Association between molecular classification and prognosis, adjusted on known prognostic factors
| Model 1 | Univariate analyses | Multivariate analyses | ||||
| Number of patients | Number of events | HR (95% CI)* | p value* | Adjusted HR (95% CI)† | Adjusted p value† | |
| FIGO stage | ||||||
| I–II | 86 | 15 | 1 | 1 | ||
| III–IV | 35 | 17 | 3.26 (1.60 to 6.63) | 0.001 | 2.35 (1.10 to 5.02) | 0.029 |
| Histological grade‡ | ||||||
| Low grade | 90 | 16 | 1 | 1 | ||
| High grade | 35 | 18 | 4.32 (2.16 to 8.61) | <0.001 | 1.47 (0.61 to 3.53) | 0.390 |
| Molecular groups | ||||||
| Non-TP53-mutated classified§ | 88 | 16 | 1 | 1 | ||
| TP53-mutated classified | 30 | 18 | 6.15 (3.00 to 12.6) | <0.001 | 5.54 (2.30 to 13.4) | <0.001 |
| Model 2 | Number of patients | Number of events | HR (95% CI)* | p value* | Adjusted HR (95% CI)¶ | Adjusted p value¶ |
| Clinical risk of relapse** | ||||||
| Low/intermediate/high-intermediate risk | 72 | 11 | 1 | 1 | ||
| High risk | 40 | 13 | 2.50 (1.09 to 5.71) | 0.031 | 1.76 (0.73 to 4.23) | 0.208 |
| Molecular groups | ||||||
| Non-TP53-mutated classified§ | 83 | 14 | 1 | 1 | ||
| TP53-mutated classified | 22 | 10 | 4.71 (2.00 to 11.1) | <0.001 | 3.92 (1.59 to 9.64) | 0.003 |
HR (95% CI): hazard ratio with 95% confidence interval, estimated using the Cox logistic regression model. p value estimated using the Cox logistic regression model.
Model 1 included all patients with available data for each variable considered in the model (N=116 patients).
Model 2 included only patients without advanced/metastatic disease (N=105 patients), in order to estimate the association between TP53/CNH-like tumors and event-free survival, independently of clinical risk of relapse.
*All values displayed are estimated in univariable analysis.
†All values displayed are adjusted on the three variables included in the multivariable model 1.
‡Low grade tumors included grade 1 and 2 endometrioid carcinomas. High grade tumors included grade 3 endometrioid carcinomas and type 2 carcinomas.

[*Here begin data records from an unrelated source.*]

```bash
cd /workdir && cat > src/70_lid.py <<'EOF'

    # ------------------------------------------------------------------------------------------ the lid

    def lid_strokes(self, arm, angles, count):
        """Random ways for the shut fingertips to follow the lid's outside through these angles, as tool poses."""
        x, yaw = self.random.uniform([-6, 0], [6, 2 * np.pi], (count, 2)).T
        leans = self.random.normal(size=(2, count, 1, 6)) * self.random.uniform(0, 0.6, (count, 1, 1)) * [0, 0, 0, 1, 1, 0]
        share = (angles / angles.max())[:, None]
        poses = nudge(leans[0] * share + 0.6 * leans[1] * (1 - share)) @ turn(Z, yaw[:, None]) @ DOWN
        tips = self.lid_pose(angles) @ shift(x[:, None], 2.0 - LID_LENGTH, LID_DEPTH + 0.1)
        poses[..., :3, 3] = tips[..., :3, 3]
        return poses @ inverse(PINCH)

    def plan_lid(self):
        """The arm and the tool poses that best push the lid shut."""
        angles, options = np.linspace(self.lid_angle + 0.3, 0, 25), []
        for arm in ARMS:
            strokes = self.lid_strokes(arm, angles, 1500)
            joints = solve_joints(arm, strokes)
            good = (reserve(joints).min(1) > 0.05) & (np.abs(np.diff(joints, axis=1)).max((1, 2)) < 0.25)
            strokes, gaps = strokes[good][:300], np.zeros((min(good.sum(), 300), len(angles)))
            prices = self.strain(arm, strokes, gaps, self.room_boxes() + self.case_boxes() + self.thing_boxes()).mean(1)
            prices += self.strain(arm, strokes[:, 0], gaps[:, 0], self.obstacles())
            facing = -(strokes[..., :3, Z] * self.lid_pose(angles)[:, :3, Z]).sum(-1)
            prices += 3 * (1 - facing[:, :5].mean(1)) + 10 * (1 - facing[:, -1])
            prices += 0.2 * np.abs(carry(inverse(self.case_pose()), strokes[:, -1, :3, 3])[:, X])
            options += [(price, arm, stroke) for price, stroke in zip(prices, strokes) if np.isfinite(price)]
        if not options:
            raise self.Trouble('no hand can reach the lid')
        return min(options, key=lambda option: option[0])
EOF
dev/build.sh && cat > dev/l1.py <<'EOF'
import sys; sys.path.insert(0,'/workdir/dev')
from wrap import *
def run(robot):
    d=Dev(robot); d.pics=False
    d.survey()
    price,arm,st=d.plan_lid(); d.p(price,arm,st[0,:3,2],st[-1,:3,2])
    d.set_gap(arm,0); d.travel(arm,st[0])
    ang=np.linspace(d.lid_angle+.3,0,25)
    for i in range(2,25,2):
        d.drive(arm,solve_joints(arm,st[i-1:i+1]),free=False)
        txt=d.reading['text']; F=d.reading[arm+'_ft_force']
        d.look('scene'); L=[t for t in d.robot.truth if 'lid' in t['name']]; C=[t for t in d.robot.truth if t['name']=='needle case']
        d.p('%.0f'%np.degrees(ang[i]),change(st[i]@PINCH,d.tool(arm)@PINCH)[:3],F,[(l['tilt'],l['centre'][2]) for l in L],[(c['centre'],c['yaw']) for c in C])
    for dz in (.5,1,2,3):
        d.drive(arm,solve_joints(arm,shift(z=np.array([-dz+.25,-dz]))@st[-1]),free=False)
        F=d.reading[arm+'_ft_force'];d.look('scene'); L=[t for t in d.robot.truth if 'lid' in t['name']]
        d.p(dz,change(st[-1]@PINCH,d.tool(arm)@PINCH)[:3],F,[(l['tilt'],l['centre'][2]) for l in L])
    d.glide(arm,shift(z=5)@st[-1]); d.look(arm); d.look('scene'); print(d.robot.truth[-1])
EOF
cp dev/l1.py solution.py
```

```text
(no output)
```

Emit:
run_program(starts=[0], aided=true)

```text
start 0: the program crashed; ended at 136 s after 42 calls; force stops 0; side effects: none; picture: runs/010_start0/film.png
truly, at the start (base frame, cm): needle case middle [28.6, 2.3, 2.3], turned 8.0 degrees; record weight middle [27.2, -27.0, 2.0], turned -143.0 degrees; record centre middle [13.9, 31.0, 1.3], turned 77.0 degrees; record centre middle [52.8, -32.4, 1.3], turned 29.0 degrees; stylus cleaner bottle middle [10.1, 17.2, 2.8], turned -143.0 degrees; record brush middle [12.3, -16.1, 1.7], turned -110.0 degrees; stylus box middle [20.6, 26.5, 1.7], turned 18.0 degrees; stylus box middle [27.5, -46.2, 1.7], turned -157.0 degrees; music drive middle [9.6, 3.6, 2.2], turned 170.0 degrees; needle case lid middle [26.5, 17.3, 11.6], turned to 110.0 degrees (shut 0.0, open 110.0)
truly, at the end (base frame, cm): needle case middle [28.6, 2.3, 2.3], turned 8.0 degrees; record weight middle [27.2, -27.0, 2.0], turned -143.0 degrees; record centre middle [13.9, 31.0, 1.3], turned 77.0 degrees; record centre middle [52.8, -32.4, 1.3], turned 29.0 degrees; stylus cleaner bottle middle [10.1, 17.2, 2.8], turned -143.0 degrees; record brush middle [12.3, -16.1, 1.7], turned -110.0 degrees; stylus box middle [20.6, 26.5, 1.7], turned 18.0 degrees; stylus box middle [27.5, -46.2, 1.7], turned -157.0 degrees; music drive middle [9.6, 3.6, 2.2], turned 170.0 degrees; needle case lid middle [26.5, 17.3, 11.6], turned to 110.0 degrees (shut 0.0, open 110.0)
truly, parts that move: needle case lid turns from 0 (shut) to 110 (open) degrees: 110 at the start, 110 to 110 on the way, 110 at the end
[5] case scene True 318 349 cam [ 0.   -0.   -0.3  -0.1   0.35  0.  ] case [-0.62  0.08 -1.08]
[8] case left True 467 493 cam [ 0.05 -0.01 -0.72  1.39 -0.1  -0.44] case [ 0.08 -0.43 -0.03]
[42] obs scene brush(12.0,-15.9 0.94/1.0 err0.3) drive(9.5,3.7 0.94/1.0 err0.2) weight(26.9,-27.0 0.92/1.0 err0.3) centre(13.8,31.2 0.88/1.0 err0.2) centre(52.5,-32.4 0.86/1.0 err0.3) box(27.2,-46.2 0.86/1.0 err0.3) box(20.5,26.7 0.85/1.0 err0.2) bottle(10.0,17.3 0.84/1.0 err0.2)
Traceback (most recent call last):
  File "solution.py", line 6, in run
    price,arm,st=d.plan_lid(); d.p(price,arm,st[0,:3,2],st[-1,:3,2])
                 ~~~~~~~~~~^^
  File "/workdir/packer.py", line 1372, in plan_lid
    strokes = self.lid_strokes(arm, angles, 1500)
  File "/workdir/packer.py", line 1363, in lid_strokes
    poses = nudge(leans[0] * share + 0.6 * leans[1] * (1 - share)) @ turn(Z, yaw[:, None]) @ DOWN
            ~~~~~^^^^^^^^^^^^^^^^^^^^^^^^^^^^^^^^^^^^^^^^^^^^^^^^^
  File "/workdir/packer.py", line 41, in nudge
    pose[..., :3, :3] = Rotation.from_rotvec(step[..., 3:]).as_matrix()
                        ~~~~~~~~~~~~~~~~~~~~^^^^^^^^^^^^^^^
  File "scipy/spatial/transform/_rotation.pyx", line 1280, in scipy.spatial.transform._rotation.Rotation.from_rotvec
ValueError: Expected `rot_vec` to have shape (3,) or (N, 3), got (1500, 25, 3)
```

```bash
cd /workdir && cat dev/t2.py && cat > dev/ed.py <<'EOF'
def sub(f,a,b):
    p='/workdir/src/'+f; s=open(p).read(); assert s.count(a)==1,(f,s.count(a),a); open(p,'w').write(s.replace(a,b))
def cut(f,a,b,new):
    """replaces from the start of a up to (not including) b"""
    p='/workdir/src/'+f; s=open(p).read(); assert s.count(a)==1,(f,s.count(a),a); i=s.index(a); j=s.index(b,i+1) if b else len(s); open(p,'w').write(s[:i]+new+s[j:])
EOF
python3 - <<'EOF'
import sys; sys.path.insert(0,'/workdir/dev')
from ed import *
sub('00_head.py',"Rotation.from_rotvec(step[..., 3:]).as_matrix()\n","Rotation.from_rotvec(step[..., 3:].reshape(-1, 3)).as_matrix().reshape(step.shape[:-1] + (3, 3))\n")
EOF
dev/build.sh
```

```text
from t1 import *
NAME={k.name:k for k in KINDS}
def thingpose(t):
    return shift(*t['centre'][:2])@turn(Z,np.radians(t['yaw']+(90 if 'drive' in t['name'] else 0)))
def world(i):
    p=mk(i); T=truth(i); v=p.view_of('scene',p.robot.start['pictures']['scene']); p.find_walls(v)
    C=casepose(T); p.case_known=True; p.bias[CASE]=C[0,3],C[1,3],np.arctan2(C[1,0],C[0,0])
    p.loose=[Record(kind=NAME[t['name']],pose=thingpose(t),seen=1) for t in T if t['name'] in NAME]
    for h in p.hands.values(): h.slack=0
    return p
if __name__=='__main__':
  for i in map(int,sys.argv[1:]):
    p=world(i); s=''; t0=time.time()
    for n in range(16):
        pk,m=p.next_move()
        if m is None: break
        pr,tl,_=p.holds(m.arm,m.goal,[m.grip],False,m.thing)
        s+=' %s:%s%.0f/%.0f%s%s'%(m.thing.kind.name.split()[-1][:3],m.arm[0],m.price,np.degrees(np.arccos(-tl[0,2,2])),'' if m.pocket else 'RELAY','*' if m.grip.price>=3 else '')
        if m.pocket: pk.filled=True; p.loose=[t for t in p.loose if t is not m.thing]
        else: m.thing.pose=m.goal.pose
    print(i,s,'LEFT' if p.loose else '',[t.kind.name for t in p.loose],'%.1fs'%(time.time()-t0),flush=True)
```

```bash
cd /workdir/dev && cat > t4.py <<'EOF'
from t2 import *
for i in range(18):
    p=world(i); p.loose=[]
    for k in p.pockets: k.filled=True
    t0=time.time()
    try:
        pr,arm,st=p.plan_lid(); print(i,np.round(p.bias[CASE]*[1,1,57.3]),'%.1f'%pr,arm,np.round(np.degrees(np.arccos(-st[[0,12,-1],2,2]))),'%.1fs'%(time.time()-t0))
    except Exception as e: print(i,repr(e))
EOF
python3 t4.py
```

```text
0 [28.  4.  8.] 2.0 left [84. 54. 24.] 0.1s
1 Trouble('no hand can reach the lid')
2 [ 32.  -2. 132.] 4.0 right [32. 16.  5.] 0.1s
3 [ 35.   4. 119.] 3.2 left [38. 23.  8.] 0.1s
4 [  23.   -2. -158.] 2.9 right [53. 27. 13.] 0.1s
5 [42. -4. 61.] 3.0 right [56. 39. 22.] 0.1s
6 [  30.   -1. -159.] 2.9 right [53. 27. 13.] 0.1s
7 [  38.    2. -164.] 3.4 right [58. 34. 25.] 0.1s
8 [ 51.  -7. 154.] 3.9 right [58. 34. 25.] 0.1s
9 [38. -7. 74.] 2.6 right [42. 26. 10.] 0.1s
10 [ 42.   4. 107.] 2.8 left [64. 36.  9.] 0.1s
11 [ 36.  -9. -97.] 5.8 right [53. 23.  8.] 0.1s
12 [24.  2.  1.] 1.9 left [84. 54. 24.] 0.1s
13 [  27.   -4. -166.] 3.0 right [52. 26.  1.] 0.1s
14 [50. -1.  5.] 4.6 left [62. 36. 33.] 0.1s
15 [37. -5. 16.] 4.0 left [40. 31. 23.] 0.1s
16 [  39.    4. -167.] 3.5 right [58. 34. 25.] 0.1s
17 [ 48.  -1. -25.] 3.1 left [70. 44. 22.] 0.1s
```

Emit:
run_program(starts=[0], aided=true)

§Non-TP53-mutated classified tumors: belonging to the POLE/ultramutated-like, MSI/hypermutated-like (mismatch repair deficient), and not otherwise specified groups, compared to the TP53-mutated molecular group.
¶All values displayed are adjusted on the two variables included in the multivariable model 2. Model 2 included all patients with available data for each variable considered in the model.
**Based on ESMO-ESGO-ESTRO consensus.3 4
CNH, copy-number-high; EFS, event-free survival; ESMO-ESGO-ESTRO, European Society for Medical Oncology-European Society of Gynaecological Oncology-European SocieTy for Radiotherapy & Oncology; MSI, microsatellite instability.